Kenneth White is a
poet, scholar and writer: see -
https://en.wikipedia.org/wiki/Kenneth_White
He has been described as Britain’s greatest living poet, yet few
know his name or his work. He was born in Glasgow, but, years ago, moved to
France where he now lives and works. Much of his writing is in French, with some
English translations. He set up the International Institute of
Geopeotics in 1989 to promote research into what has been called ‘the
cross-cultural, transdisciplinary field of study which he had been
developing during the previous decade.’ His work is exhilarating,
intriguing, touching experience broadly, lightly, but with a depth
and resonance. It has a true Scottish openness about it – frank,
full, joyous, caring, and sincere. The following set of quotes have
been taken from the reading of his writings on his travels; Kenneth
White Travels in the Drifting Dawn Penguin London 1990. The
chosen passages touch on his interests that have ramifications for
architects too, should any pause to think, reflect and consider.
p.69
But I’ll still
continue to travel a step at a time, believing that the ‘paradise’

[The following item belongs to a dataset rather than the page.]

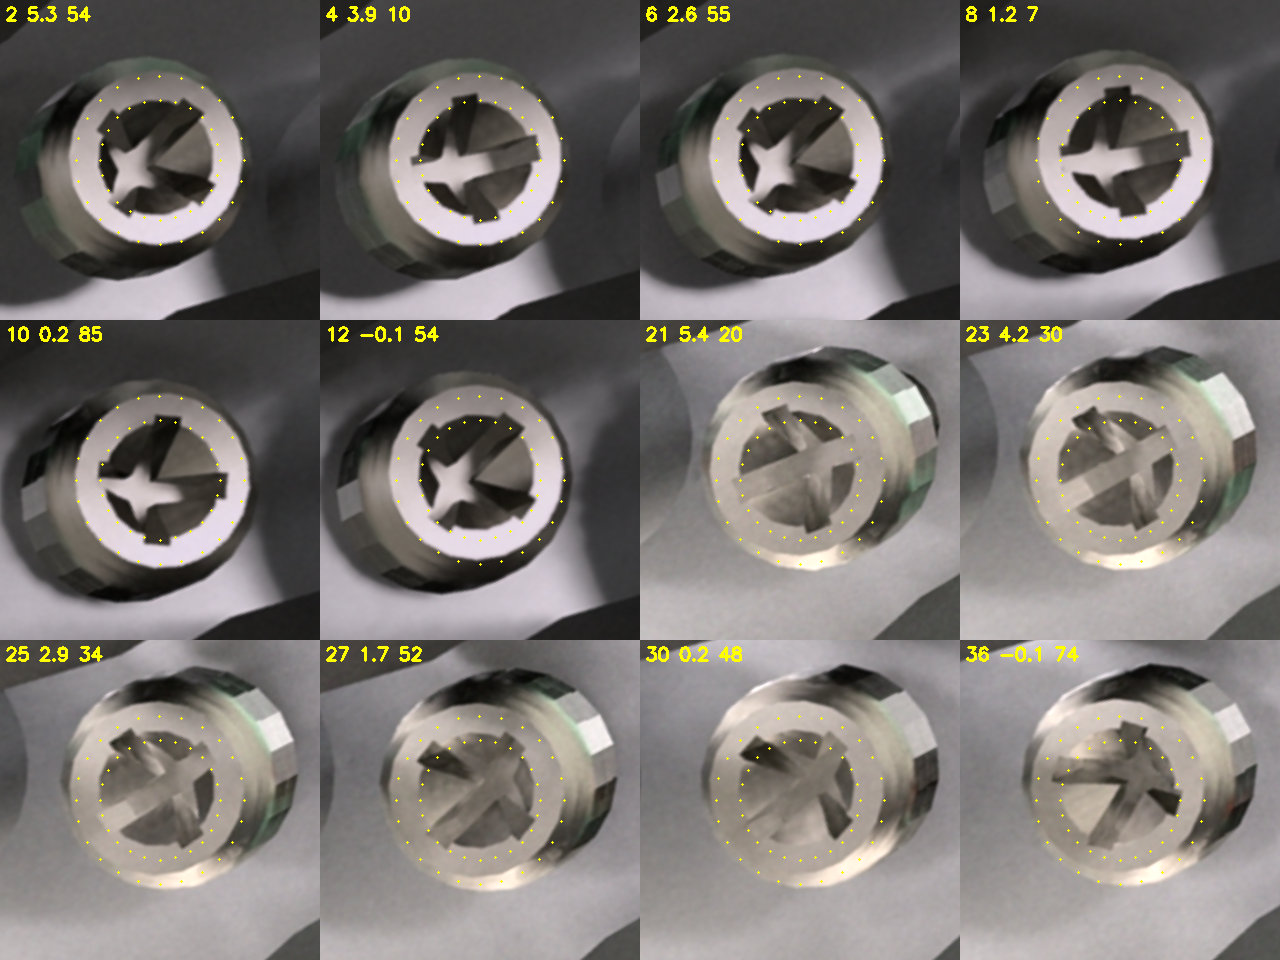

comes out of the most ordinary reality, and out of ‘normal’
states. Less spectacular maybe, but more lasting; less intense, but
with greater density.
p.128
The search for a
place of concentration, that’s what my travelling is all about, my
writing, my travelling-writing is one indivisible process, because I
don’t hold much with a thinking from which the body is absent.
The centre is where
I space myself out.
p.77
In the woods, a blue
and gold morning. Beech, oak and pine – a great coloured, trembling
ecstasy. Smoky sunlight. Sound of waters. The chack-chack of a
blackie. Red leaves of the beech thick on the earth.
Wood-silence, big
fertility, gloriousness. Great rounded boulders. Rich water-sound of
life flowing deep in the silence. And grotesque, sap-filled roots
heaving up out of the pungent earth.
Five hours in the
woods.#
Then back into them
in the evening.
Red ground. Night
gathering. Watching the lovely madness of the river, the water coming
blackly pulsing and purling in the slits and holes among the rocks.
#
There
was a path there that particularly attracted me. I later found it
described in Senancour’s Obermann: ‘There’s a path I
like to follow; it describes a circle like the forest itself . . . it
seems to have no end; it goes through everything and arrives at
nothing; I think I could walk this path all my life.’
p.132
Back in Scotland .
. . some kind of a reckoning and an accounting I suppose is called
for . . . , but we won’t make it circumstantial, no, we won’t
make a day’s work of it, we’ll just let it come as it likes, out
of the rain . . . ‘All our troubles,’ as Gogol’s madman says, ‘
stem from the mistaken notion that thoughts originate in the brain,
whereas, in fact, thoughts are not born in the brain, no, not at all,
they are blown in from somewhere around the Caspian Sea.’
p.134
Not knowing where
you are, who you are, in order to get into the nowhere, the
no-who-where, and let the essential images come. Sitting here
fingering a piece of purple coral from the beach a few miles away.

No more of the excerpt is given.